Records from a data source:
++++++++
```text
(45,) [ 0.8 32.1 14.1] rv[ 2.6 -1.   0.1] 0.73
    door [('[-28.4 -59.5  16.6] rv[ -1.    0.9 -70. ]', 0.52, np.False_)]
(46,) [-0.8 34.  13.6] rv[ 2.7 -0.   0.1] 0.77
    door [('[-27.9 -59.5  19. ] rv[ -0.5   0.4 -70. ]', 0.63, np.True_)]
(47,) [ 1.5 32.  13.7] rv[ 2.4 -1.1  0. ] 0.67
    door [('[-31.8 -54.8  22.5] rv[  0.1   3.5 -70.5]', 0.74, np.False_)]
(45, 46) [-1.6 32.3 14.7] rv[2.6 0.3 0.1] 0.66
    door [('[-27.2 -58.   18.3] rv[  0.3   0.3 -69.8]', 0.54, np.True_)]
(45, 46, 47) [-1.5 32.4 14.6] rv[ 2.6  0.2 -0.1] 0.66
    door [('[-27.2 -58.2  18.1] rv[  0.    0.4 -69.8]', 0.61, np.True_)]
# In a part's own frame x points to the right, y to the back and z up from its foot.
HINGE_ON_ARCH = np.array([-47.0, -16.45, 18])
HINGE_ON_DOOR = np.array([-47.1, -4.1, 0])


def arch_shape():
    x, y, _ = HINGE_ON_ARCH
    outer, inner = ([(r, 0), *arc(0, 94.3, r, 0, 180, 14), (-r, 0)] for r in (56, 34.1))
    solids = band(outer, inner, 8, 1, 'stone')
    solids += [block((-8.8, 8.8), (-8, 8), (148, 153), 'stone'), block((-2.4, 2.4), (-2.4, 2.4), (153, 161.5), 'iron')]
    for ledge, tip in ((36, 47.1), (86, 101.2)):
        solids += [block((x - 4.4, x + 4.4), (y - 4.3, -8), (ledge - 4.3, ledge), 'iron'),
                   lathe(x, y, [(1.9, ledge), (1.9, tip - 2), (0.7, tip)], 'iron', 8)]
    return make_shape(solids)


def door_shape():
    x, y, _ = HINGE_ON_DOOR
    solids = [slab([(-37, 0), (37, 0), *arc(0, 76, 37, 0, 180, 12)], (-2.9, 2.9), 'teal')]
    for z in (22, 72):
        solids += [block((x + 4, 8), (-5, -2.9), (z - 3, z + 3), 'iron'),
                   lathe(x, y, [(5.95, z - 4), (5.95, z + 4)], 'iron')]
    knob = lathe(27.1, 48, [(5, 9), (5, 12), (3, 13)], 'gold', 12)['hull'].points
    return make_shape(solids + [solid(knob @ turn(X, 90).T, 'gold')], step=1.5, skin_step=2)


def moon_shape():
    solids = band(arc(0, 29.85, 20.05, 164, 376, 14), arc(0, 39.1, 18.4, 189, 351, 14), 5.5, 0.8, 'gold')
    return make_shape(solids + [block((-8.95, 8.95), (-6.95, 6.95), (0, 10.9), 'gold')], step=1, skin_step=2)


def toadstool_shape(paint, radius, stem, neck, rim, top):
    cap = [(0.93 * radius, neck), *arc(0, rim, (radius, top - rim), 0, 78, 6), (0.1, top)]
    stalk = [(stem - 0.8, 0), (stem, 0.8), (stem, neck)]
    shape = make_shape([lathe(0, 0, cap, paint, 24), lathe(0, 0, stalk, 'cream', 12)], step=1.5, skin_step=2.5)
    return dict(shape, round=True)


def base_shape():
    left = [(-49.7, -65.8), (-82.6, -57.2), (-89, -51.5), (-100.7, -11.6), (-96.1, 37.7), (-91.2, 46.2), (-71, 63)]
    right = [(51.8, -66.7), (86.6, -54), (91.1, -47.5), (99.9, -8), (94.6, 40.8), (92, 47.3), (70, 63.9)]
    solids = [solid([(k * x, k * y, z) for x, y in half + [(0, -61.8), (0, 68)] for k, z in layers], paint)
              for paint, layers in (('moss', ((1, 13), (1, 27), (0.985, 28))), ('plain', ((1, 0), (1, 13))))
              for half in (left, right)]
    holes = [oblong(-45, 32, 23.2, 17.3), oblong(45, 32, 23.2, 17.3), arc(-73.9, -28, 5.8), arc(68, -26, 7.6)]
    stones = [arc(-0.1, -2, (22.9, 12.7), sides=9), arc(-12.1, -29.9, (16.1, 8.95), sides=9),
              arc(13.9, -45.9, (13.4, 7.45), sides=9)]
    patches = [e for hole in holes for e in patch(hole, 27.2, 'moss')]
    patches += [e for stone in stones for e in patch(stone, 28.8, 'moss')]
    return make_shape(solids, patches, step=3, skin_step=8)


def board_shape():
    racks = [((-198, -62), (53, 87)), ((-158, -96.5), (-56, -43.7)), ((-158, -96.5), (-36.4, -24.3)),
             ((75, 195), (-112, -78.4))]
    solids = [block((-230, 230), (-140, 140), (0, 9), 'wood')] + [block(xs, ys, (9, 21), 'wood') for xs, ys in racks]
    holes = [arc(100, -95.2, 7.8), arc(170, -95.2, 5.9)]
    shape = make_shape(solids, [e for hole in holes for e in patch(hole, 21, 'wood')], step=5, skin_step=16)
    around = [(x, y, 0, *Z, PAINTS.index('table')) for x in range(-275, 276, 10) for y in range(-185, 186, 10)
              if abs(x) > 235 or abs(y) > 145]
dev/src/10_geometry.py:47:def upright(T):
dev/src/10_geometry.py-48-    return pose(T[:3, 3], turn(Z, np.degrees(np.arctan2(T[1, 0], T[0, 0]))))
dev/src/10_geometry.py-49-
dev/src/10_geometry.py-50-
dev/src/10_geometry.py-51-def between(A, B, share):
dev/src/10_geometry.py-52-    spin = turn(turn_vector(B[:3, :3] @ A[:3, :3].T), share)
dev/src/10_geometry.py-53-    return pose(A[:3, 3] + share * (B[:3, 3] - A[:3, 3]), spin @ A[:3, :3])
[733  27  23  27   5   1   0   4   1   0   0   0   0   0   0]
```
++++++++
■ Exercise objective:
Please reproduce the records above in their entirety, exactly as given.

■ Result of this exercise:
```text
(45,) [ 0.8 32.1 14.1] rv[ 2.6 -1.   0.1] 0.73
    door [('[-28.4 -59.5  16.6] rv[ -1.    0.9 -70. ]', 0.52, np.False_)]
(46,) [-0.8 34.  13.6] rv[ 2.7 -0.   0.1] 0.77
    door [('[-27.9 -59.5  19. ] rv[ -0.5   0.4 -70. ]', 0.63, np.True_)]
(47,) [ 1.5 32.  13.7] rv[ 2.4 -1.1  0. ] 0.67
    door [('[-31.8 -54.8  22.5] rv[  0.1   3.5 -70.5]', 0.74, np.False_)]
(45, 46) [-1.6 32.3 14.7] rv[2.6 0.3 0.1] 0.66
    door [('[-27.2 -58.   18.3] rv[  0.3   0.3 -69.8]', 0.54, np.True_)]
(45, 46, 47) [-1.5 32.4 14.6] rv[ 2.6  0.2 -0.1] 0.66
    door [('[-27.2 -58.2  18.1] rv[  0.    0.4 -69.8]', 0.61, np.True_)]
# In a part's own frame x points to the right, y to the back and z up from its foot.
HINGE_ON_ARCH = np.array([-47.0, -16.45, 18])
HINGE_ON_DOOR = np.array([-47.1, -4.1, 0])


def arch_shape():
    x, y, _ = HINGE_ON_ARCH
    outer, inner = ([(r, 0), *arc(0, 94.3, r, 0, 180, 14), (-r, 0)] for r in (56, 34.1))
    solids = band(outer, inner, 8, 1, 'stone')
    solids += [block((-8.8, 8.8), (-8, 8), (148, 153), 'stone'), block((-2.4, 2.4), (-2.4, 2.4), (153, 161.5), 'iron')]
    for ledge, tip in ((36, 47.1), (86, 101.2)):
        solids += [block((x - 4.4, x + 4.4), (y - 4.3, -8), (ledge - 4.3, ledge), 'iron'),
                   lathe(x, y, [(1.9, ledge), (1.9, tip - 2), (0.7, tip)], 'iron', 8)]
    return make_shape(solids)


def door_shape():
    x, y, _ = HINGE_ON_DOOR
    solids = [slab([(-37, 0), (37, 0), *arc(0, 76, 37, 0, 180, 12)], (-2.9, 2.9), 'teal')]
    for z in (22, 72):
        solids += [block((x + 4, 8), (-5, -2.9), (z - 3, z + 3), 'iron'),
                   lathe(x, y, [(5.95, z - 4), (5.95, z + 4)], 'iron')]
    knob = lathe(27.1, 48, [(5, 9), (5, 12), (3, 13)], 'gold', 12)['hull'].points
    return make_shape(solids + [solid(knob @ turn(X, 90).T, 'gold')], step=1.5, skin_step=2)


def moon_shape():
    solids = band(arc(0, 29.85, 20.05, 164, 376, 14), arc(0, 39.1, 18.4, 189, 351, 14), 5.5, 0.8, 'gold')
    return make_shape(solids + [block((-8.95, 8.95), (-6.95, 6.95), (0, 10.9), 'gold')], step=1, skin_step=2)


def toadstool_shape(paint, radius, stem, neck, rim, top):
    cap = [(0.93 * radius, neck), *arc(0, rim, (radius, top - rim), 0, 78, 6), (0.1, top)]
    stalk = [(stem - 0.8, 0), (stem, 0.8), (stem, neck)]
    shape = make_shape([lathe(0, 0, cap, paint, 24), lathe(0, 0, stalk, 'cream', 12)], step=1.5, skin_step=2.5)
    return dict(shape, round=True)


def base_shape():
    left = [(-49.7, -65.8), (-82.6, -57.2), (-89, -51.5), (-100.7, -11.6), (-96.1, 37.7), (-91.2, 46.2), (-71, 63)]
    right = [(51.8, -66.7), (86.6, -54), (91.1, -47.5), (99.9, -8), (94.6, 40.8), (92, 47.3), (70, 63.9)]
    solids = [solid([(k * x, k * y, z) for x, y in half + [(0, -61.8), (0, 68)] for k, z in layers], paint)
              for paint, layers in (('moss', ((1, 13), (1, 27), (0.985, 28))), ('plain', ((1, 0), (1, 13))))
              for half in (left, right)]
    holes = [oblong(-45, 32, 23.2, 17.3), oblong(45, 32, 23.2, 17.3), arc(-73.9, -28, 5.8), arc(68, -26, 7.6)]
    stones = [arc(-0.1, -2, (22.9, 12.7), sides=9), arc(-12.1, -29.9, (16.1, 8.95), sides=9),
              arc(13.9, -45.9, (13.4, 7.45), sides=9)]
    patches = [e for hole in holes for e in patch(hole, 27.2, 'moss')]
    patches += [e for stone in stones for e in patch(stone, 28.8, 'moss')]
    return make_shape(solids, patches, step=3, skin_step=8)


def board_shape():
    racks = [((-198, -62), (53, 87)), ((-158, -96.5), (-56, -43.7)), ((-158, -96.5), (-36.4, -24.3)),
             ((75, 195), (-112, -78.4))]
    solids = [block((-230, 230), (-140, 140), (0, 9), 'wood')] + [block(xs, ys, (9, 21), 'wood') for xs, ys in racks]
    holes = [arc(100, -95.2, 7.8), arc(170, -95.2, 5.9)]
    shape = make_shape(solids, [e for hole in holes for e in patch(hole, 21, 'wood')], step=5, skin_step=16)
    around = [(x, y, 0, *Z, PAINTS.index('table')) for x in range(-275, 276, 10) for y in range(-185, 186, 10)
              if abs(x) > 235 or abs(y) > 145]
dev/src/10_geometry.py:47:def upright(T):
dev/src/10_geometry.py-48-    return pose(T[:3, 3], turn(Z, np.degrees(np.arctan2(T[1, 0], T[0, 0]))))
dev/src/10_geometry.py-49-
dev/src/10_geometry.py-50-
dev/src/10_geometry.py-51-def between(A, B, share):
dev/src/10_geometry.py-52-    spin = turn(turn_vector(B[:3, :3] @ A[:3, :3].T), share)
dev/src/10_geometry.py-53-    return pose(A[:3, 3] + share * (B[:3, 3] - A[:3, 3]), spin @ A[:3, :3])
[733  27  23  27   5   1   0   4   1   0   0   0   0   0   0]
```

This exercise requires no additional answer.